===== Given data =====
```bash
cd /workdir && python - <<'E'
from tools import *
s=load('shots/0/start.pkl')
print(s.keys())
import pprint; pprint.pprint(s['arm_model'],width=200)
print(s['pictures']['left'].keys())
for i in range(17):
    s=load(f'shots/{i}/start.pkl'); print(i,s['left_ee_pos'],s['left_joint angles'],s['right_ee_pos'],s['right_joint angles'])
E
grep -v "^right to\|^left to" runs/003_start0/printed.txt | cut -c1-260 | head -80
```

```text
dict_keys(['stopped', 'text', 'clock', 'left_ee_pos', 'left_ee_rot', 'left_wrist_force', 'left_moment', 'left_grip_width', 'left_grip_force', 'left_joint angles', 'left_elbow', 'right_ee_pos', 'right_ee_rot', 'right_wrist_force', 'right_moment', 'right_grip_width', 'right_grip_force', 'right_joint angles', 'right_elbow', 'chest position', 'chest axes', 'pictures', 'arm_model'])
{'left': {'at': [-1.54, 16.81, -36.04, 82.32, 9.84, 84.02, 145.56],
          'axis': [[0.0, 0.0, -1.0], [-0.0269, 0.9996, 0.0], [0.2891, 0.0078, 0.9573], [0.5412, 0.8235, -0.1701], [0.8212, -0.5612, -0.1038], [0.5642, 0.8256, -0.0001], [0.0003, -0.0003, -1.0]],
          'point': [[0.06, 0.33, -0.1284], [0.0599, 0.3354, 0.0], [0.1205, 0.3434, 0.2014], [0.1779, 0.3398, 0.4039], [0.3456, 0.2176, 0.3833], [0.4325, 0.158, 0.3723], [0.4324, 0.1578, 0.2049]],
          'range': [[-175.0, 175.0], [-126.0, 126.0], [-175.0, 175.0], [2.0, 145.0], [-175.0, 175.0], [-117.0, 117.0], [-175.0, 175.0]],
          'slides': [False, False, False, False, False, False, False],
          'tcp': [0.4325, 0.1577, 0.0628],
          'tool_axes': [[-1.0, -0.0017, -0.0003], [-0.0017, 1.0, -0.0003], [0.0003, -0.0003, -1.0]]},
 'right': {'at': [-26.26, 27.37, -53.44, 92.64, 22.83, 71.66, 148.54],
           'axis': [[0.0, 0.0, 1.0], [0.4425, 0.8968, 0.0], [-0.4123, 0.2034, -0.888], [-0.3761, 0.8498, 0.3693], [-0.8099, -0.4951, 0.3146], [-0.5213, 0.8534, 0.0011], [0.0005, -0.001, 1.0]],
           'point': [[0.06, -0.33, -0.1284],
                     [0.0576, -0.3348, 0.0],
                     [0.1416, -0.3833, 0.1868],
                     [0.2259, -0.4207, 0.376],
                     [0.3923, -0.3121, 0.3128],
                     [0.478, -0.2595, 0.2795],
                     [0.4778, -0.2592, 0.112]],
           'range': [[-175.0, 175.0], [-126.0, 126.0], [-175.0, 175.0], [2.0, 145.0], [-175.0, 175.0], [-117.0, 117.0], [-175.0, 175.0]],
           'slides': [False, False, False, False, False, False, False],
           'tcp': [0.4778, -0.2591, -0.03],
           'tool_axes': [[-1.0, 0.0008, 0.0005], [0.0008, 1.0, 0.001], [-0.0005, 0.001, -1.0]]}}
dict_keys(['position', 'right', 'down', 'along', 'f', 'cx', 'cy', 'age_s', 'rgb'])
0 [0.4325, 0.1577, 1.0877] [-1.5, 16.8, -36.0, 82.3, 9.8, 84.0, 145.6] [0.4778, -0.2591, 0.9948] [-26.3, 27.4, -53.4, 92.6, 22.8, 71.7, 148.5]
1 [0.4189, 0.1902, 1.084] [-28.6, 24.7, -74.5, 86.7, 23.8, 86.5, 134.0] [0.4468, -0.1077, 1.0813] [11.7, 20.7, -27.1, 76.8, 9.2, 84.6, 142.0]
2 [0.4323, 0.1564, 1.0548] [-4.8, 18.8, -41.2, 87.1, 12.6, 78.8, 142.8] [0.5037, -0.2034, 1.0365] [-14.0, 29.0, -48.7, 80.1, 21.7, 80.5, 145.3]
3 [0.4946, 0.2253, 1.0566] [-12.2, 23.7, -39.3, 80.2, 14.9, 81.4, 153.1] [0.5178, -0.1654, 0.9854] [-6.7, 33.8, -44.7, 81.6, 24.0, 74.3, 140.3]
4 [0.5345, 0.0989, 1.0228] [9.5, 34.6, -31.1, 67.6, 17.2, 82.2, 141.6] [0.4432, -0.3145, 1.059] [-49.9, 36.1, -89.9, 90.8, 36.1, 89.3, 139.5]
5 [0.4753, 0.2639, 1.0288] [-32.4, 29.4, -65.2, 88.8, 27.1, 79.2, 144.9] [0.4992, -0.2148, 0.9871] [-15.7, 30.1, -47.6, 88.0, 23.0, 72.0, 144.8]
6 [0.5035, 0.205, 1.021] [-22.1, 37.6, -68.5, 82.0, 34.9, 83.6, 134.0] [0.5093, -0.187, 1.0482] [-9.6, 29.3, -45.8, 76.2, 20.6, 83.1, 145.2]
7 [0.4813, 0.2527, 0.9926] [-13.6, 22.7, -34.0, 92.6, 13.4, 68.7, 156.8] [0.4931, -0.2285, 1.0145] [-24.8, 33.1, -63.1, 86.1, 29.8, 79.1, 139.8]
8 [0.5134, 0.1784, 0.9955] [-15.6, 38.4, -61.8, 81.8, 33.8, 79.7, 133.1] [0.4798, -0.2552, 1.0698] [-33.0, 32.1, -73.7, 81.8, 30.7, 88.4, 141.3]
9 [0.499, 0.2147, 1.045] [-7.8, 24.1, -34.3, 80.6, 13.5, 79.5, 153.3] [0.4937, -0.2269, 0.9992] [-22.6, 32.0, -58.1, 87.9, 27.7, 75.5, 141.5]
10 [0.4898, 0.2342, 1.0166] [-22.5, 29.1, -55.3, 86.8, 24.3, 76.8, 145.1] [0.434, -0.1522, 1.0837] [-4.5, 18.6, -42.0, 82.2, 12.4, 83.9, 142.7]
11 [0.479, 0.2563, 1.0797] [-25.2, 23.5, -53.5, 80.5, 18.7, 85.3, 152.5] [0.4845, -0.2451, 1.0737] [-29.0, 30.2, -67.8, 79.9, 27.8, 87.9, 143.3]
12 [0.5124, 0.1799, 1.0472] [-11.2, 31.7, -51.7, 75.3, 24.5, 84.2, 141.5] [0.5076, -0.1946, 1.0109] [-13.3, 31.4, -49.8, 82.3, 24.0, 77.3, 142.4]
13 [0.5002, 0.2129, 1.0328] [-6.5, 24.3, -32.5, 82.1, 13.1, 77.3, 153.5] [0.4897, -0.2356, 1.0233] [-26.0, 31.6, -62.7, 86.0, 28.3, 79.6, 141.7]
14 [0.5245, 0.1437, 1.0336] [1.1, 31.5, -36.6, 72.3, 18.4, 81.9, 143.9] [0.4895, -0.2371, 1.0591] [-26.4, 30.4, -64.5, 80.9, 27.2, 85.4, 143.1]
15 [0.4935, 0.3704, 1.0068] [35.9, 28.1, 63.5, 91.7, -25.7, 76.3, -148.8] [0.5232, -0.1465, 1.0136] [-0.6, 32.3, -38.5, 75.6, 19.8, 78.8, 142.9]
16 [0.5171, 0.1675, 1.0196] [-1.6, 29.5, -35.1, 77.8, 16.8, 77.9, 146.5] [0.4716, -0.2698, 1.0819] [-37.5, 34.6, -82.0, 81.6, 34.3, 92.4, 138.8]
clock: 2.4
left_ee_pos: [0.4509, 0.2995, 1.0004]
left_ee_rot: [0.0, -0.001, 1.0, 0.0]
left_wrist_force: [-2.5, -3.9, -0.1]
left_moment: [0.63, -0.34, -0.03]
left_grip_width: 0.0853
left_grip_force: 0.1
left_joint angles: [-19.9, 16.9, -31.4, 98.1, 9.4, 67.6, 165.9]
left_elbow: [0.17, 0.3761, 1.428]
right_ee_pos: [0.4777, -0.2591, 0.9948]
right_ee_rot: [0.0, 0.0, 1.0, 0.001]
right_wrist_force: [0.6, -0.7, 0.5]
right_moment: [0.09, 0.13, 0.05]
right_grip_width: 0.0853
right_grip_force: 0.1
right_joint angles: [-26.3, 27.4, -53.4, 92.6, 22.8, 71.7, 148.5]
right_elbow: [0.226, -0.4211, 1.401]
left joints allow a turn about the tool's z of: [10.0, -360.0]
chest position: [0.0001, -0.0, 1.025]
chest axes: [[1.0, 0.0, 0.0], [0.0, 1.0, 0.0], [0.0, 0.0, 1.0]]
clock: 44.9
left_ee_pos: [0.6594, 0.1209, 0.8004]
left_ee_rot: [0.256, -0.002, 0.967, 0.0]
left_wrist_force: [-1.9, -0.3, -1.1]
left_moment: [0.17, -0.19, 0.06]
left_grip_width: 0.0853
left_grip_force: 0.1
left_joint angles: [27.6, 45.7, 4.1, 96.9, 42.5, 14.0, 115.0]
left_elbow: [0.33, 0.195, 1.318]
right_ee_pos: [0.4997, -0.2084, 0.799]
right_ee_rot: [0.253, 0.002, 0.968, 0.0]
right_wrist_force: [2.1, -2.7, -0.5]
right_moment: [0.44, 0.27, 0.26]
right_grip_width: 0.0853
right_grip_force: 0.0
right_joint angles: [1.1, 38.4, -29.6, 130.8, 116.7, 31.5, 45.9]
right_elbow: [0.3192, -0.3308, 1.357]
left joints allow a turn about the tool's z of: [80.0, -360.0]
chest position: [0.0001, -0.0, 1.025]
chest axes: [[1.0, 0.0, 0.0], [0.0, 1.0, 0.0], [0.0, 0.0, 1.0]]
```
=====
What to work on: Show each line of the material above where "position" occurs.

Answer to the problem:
dict_keys(['stopped', 'text', 'clock', 'left_ee_pos', 'left_ee_rot', 'left_wrist_force', 'left_moment', 'left_grip_width', 'left_grip_force', 'left_joint angles', 'left_elbow', 'right_ee_pos', 'right_ee_rot', 'right_wrist_force', 'right_moment', 'right_grip_width', 'right_grip_force', 'right_joint angles', 'right_elbow', 'chest position', 'chest axes', 'pictures', 'arm_model'])
dict_keys(['position', 'right', 'down', 'along', 'f', 'cx', 'cy', 'age_s', 'rgb'])
chest position: [0.0001, -0.0, 1.025]
chest position: [0.0001, -0.0, 1.025]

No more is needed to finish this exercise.